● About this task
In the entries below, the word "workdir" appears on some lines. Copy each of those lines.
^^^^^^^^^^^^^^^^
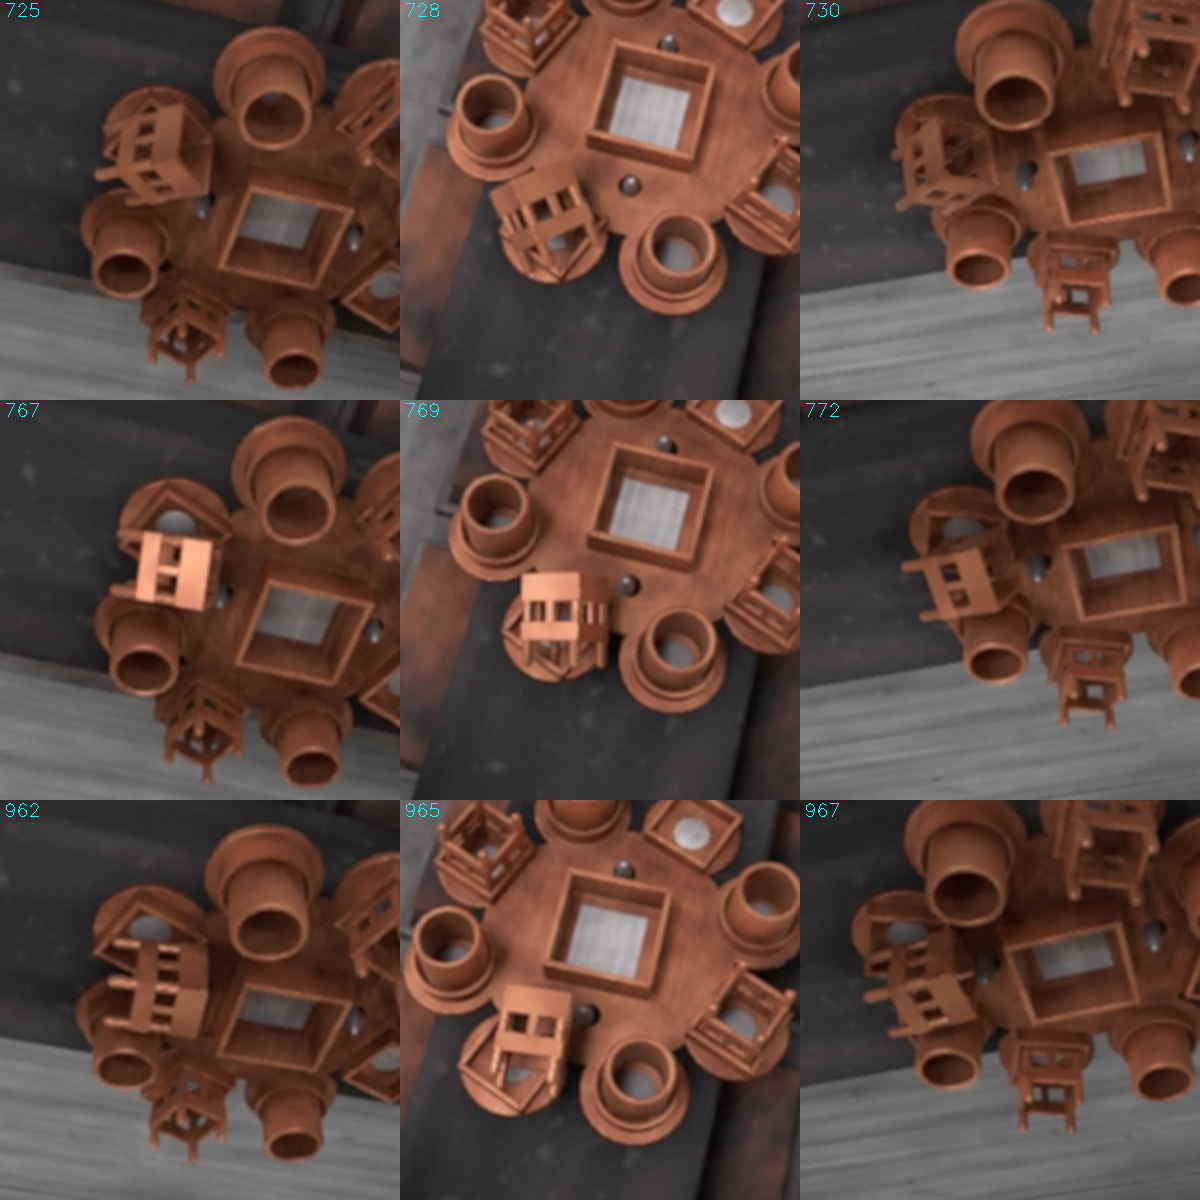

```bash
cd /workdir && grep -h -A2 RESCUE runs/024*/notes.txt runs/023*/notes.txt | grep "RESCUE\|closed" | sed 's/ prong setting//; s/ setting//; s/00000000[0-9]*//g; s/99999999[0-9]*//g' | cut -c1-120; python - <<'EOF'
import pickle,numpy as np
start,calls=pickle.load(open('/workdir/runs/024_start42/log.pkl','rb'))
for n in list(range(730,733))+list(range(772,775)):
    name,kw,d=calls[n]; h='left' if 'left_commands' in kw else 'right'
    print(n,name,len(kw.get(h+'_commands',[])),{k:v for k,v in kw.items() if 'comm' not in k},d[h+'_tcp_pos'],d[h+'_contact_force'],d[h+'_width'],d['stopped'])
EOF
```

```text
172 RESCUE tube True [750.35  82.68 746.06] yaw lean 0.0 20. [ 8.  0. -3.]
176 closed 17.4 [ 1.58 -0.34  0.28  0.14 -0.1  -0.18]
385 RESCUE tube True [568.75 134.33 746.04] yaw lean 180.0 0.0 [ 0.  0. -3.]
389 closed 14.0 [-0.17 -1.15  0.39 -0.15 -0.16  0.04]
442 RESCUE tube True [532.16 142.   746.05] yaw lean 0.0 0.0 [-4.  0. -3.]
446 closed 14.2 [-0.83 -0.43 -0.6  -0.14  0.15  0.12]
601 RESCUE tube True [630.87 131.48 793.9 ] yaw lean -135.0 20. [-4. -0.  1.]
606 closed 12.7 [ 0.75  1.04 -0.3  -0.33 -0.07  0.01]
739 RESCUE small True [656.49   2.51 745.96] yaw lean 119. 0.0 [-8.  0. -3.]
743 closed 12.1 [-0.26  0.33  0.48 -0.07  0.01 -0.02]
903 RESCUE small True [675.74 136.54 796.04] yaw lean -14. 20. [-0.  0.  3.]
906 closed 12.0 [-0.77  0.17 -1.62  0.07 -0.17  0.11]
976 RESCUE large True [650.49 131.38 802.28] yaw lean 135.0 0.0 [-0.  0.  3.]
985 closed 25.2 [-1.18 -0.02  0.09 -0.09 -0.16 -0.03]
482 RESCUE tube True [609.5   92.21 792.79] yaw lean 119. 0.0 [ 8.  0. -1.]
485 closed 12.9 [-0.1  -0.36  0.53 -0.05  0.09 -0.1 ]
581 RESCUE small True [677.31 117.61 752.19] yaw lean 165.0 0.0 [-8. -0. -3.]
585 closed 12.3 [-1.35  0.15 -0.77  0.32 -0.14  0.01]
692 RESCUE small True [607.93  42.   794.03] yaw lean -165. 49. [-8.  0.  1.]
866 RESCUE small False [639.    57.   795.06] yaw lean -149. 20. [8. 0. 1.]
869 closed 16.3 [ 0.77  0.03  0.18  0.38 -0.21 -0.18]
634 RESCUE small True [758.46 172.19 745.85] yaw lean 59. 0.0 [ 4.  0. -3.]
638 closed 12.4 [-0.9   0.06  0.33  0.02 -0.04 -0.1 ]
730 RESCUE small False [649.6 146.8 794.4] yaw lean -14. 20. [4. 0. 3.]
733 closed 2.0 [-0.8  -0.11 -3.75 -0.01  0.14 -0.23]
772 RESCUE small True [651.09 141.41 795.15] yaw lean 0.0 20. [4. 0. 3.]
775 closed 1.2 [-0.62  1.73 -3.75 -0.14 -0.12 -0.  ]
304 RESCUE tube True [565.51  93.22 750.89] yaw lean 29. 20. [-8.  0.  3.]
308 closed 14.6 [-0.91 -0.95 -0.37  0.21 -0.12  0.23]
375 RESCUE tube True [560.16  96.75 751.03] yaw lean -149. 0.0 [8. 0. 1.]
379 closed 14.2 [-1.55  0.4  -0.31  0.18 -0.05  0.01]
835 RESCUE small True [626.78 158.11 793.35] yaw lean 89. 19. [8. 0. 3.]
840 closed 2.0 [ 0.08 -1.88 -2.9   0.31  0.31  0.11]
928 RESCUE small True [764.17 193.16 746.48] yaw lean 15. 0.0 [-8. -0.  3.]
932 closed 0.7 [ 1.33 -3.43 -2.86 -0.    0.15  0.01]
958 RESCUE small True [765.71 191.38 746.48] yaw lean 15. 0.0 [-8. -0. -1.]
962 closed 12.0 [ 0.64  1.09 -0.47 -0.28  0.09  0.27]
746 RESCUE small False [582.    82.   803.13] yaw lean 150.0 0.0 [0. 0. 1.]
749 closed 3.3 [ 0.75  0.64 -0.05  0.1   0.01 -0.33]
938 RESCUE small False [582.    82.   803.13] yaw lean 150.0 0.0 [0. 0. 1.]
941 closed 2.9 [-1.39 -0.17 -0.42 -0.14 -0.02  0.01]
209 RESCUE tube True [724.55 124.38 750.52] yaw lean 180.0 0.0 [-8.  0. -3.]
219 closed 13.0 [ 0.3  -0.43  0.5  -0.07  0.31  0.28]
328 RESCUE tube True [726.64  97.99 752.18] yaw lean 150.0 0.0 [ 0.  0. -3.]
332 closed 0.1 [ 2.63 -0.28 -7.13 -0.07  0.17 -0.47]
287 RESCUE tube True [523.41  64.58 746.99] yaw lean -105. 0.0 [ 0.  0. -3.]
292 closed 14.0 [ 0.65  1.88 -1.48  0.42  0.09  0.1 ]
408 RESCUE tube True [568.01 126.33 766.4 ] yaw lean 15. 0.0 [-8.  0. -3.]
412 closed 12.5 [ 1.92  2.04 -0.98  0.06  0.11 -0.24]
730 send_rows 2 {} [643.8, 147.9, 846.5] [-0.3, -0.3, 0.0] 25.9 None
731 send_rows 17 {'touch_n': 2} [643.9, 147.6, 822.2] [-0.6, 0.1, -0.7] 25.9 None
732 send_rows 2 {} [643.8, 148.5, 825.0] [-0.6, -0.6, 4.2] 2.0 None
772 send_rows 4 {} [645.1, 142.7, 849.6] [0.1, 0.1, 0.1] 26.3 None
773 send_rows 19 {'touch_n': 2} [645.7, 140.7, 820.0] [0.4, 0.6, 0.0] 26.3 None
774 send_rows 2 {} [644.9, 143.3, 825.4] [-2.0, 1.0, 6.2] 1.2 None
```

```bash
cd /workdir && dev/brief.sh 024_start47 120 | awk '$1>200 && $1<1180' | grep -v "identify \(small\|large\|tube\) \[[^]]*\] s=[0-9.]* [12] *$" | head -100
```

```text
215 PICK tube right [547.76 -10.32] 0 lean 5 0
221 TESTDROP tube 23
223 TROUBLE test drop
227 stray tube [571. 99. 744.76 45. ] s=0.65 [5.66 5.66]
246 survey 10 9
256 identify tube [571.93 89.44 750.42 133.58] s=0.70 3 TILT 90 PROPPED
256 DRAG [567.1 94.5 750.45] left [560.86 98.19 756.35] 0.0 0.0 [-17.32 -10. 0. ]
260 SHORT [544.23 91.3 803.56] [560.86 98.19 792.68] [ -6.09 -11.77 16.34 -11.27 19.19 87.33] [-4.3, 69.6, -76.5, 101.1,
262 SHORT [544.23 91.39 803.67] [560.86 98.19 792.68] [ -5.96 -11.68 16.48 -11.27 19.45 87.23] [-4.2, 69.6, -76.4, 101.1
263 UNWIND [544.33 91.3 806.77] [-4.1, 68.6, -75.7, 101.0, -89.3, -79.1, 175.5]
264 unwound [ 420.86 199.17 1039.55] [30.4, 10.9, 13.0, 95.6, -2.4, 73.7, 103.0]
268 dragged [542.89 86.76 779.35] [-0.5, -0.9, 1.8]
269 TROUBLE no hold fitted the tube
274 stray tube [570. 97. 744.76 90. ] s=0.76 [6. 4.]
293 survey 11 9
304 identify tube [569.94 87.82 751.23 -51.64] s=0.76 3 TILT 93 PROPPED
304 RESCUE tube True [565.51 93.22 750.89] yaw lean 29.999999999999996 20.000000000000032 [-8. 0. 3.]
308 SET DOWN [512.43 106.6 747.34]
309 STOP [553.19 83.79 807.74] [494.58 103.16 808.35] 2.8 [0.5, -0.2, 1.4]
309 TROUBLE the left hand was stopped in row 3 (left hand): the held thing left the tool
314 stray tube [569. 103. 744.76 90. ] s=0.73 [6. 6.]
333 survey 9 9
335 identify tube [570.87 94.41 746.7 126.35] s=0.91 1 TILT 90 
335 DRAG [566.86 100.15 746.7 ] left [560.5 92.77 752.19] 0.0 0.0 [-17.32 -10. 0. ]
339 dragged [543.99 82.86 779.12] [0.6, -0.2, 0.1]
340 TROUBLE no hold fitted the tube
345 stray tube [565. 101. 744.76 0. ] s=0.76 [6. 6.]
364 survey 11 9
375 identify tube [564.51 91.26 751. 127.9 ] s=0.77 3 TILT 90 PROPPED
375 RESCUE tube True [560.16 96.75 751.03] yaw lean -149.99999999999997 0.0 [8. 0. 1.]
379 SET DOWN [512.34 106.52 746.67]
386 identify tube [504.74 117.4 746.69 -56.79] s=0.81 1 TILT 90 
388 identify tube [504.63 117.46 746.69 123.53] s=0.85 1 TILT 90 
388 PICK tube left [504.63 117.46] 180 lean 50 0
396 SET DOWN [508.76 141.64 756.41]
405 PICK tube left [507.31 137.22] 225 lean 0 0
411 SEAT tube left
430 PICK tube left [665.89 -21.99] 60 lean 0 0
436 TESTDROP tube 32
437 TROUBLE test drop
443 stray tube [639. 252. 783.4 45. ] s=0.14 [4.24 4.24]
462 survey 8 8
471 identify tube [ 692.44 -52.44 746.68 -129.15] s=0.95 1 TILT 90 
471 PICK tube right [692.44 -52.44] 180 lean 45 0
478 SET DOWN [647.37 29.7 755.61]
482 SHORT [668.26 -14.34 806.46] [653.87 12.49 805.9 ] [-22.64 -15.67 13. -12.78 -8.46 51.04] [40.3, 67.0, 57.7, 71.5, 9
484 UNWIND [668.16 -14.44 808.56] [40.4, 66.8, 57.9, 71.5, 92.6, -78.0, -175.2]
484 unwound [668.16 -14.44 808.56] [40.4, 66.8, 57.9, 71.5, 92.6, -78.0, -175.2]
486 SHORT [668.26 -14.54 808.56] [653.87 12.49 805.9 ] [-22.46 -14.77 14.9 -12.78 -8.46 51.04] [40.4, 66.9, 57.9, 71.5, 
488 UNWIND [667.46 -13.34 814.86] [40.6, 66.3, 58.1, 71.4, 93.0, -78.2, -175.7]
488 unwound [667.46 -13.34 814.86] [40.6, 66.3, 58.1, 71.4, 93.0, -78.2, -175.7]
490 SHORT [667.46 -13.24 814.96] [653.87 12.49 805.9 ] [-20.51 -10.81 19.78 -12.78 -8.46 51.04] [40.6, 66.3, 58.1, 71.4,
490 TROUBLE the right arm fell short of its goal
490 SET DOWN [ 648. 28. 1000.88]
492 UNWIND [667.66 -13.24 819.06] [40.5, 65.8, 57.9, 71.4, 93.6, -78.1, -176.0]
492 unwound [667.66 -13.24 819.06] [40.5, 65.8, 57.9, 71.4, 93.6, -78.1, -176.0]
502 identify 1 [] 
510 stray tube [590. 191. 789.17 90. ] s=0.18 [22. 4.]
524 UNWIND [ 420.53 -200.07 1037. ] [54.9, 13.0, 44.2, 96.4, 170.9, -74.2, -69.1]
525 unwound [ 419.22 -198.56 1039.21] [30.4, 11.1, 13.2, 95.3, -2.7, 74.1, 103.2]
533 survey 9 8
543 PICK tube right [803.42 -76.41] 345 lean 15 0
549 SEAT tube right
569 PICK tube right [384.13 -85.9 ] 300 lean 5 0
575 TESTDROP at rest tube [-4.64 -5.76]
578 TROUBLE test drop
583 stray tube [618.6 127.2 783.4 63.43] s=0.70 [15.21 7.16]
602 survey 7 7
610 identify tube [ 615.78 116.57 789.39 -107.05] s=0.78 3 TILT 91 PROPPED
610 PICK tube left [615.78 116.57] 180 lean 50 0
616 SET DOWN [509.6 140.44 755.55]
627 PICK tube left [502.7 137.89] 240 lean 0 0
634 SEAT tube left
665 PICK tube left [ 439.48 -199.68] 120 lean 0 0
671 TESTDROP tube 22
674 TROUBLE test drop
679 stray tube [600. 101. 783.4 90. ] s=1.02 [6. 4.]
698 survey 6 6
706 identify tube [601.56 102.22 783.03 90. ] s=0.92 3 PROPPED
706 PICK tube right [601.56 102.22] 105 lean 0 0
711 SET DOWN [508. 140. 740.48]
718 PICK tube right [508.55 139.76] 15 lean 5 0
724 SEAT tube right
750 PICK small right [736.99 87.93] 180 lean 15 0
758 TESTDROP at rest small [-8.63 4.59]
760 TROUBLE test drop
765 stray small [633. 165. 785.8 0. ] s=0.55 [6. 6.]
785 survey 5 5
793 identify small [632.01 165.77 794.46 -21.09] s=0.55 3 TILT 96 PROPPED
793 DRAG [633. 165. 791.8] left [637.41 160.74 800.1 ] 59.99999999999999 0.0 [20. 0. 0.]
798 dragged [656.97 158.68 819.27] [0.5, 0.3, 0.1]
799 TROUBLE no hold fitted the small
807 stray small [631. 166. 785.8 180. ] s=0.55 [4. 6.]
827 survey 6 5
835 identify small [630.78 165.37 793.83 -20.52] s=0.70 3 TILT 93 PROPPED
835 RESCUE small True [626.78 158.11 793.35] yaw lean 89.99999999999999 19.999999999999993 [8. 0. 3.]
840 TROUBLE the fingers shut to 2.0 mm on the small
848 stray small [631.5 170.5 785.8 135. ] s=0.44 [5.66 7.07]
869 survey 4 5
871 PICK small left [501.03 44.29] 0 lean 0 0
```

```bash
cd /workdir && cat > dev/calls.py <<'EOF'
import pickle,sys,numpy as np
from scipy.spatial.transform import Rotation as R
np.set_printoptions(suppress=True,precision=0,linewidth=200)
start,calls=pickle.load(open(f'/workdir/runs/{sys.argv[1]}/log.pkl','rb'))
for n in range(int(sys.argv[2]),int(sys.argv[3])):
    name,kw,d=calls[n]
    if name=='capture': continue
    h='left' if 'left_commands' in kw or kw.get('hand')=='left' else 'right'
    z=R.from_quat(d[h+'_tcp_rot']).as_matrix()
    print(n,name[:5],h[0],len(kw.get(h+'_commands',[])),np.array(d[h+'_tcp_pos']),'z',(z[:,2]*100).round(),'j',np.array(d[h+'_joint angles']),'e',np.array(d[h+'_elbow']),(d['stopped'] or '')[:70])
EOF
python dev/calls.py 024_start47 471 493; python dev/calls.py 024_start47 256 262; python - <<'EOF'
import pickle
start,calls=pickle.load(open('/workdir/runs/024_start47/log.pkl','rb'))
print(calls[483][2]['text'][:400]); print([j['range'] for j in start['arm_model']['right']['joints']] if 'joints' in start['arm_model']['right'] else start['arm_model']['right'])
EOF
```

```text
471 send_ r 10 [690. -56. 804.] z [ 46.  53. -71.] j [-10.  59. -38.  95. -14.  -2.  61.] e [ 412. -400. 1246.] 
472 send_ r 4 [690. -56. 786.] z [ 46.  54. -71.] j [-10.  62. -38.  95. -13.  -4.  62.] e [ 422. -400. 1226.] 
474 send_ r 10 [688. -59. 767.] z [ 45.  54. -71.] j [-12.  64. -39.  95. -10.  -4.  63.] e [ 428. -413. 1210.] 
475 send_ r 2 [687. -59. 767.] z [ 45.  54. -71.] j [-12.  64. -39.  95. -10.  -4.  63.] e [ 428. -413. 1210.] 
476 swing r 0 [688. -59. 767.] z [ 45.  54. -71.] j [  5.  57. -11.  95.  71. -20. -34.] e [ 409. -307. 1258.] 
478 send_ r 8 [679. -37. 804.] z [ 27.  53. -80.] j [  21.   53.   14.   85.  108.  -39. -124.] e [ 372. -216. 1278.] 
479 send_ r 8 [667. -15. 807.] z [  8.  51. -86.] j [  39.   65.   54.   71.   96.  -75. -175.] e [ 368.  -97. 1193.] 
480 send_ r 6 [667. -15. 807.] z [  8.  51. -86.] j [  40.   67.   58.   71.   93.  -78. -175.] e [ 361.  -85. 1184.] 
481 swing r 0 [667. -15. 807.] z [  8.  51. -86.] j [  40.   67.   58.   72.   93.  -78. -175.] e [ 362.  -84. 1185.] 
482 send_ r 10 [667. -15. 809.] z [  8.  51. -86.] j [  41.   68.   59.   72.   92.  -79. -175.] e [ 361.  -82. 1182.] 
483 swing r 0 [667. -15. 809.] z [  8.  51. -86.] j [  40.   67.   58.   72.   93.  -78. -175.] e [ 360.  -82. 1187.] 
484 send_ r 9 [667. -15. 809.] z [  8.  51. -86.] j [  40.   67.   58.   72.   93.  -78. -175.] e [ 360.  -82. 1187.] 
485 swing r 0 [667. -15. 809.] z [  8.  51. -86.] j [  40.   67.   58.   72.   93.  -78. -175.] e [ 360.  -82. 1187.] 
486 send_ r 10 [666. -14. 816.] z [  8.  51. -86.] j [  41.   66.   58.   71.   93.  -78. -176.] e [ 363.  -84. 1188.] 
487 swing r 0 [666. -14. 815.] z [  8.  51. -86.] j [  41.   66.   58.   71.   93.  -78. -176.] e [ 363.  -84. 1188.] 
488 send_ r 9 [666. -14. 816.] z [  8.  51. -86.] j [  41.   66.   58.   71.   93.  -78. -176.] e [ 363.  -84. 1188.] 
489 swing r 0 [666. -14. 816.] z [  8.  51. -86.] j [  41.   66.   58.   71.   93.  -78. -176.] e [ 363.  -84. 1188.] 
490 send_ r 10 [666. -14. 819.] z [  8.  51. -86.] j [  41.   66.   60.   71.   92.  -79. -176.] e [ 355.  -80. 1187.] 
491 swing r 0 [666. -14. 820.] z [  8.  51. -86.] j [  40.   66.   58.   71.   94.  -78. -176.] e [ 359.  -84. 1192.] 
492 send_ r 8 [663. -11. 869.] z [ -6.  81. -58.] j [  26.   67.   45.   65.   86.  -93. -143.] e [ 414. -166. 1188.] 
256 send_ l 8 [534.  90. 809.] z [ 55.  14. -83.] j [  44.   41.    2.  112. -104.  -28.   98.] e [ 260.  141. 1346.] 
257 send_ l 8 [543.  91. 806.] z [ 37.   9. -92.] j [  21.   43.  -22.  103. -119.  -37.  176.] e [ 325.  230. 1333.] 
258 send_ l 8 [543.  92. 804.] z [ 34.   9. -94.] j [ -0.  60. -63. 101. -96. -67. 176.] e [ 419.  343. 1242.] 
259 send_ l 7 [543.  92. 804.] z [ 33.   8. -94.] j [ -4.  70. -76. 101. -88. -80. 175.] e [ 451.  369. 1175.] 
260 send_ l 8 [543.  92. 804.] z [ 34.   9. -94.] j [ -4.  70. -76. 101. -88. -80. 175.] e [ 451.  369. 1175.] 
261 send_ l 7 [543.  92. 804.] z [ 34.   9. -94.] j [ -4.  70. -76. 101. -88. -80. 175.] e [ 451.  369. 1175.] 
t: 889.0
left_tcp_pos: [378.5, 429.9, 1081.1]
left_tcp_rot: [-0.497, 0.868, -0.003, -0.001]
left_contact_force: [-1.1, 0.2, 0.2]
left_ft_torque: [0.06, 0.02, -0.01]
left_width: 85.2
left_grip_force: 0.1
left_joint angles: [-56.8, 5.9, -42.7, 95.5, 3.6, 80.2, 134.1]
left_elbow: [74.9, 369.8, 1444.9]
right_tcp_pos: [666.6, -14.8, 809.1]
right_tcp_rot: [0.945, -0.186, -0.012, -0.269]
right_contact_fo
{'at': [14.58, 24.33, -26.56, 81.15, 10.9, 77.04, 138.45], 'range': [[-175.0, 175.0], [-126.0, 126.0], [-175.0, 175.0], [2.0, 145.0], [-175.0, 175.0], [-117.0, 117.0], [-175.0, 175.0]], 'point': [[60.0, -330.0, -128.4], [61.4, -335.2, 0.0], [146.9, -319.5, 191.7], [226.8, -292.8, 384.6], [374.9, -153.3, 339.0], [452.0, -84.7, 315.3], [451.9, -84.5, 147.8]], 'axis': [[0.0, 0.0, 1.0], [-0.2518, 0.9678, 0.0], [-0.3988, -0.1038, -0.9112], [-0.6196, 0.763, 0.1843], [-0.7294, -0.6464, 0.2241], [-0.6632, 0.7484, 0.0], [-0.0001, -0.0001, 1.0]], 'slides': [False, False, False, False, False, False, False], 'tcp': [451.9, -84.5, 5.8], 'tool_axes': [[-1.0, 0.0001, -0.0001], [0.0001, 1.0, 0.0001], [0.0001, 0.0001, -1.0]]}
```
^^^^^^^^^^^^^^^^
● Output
cd /workdir && grep -h -A2 RESCUE runs/024*/notes.txt runs/023*/notes.txt | grep "RESCUE\|closed" | sed 's/ prong setting//; s/ setting//; s/00000000[0-9]*//g; s/99999999[0-9]*//g' | cut -c1-120; python - <<'EOF'
start,calls=pickle.load(open('/workdir/runs/024_start42/log.pkl','rb'))
cd /workdir && dev/brief.sh 024_start47 120 | awk '$1>200 && $1<1180' | grep -v "identify \(small\|large\|tube\) \[[^]]*\] s=[0-9.]* [12] *$" | head -100
cd /workdir && cat > dev/calls.py <<'EOF'
start,calls=pickle.load(open(f'/workdir/runs/{sys.argv[1]}/log.pkl','rb'))
start,calls=pickle.load(open('/workdir/runs/024_start47/log.pkl','rb'))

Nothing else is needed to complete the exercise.